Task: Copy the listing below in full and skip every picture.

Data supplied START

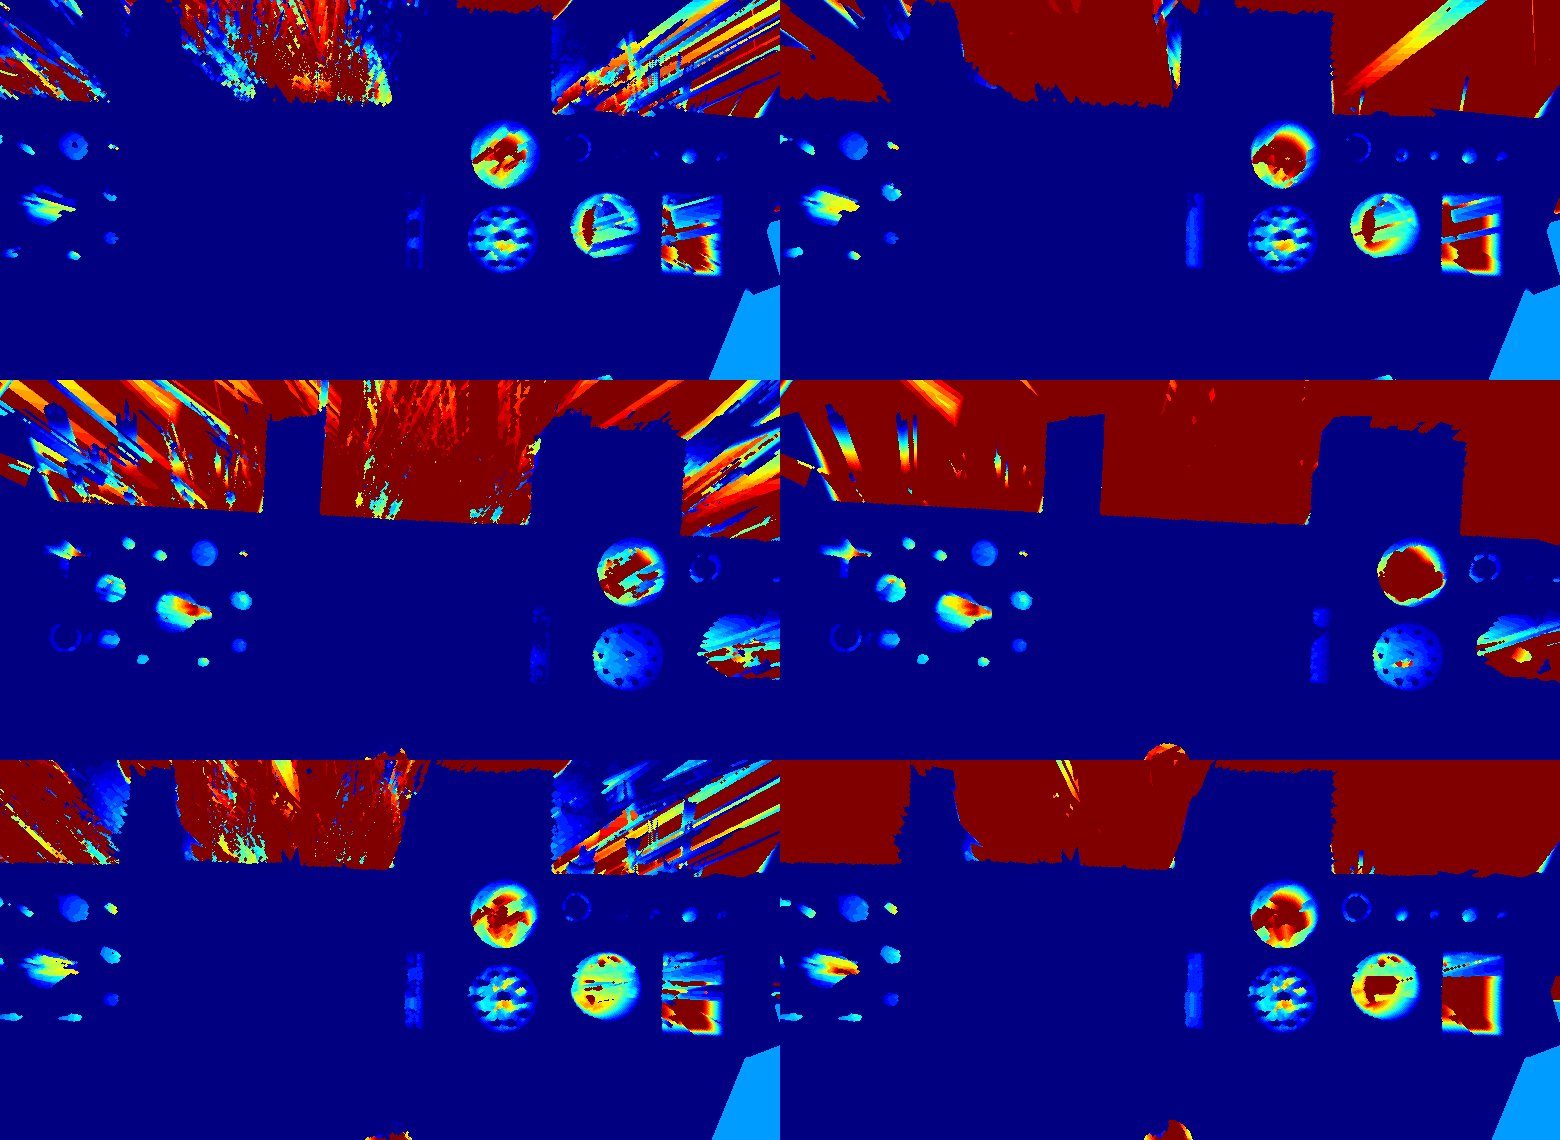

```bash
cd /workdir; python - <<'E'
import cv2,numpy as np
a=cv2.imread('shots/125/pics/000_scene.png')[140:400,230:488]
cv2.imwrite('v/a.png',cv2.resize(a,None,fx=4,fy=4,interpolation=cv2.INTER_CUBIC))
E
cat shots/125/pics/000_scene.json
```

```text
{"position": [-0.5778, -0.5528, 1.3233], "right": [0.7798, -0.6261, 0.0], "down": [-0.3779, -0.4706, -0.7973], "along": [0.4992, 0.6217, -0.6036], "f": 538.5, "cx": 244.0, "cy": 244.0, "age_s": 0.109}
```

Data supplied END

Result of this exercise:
```bash
cd /workdir; python - <<'E'
import cv2,numpy as np
a=cv2.imread('shots/125/pics/000_scene.png')[140:400,230:488]
cv2.imwrite('v/a.png',cv2.resize(a,None,fx=4,fy=4,interpolation=cv2.INTER_CUBIC))
E
cat shots/125/pics/000_scene.json
```

```text
{"position": [-0.5778, -0.5528, 1.3233], "right": [0.7798, -0.6261, 0.0], "down": [-0.3779, -0.4706, -0.7973], "along": [0.4992, 0.6217, -0.6036], "f": 538.5, "cx": 244.0, "cy": 244.0, "age_s": 0.109}
```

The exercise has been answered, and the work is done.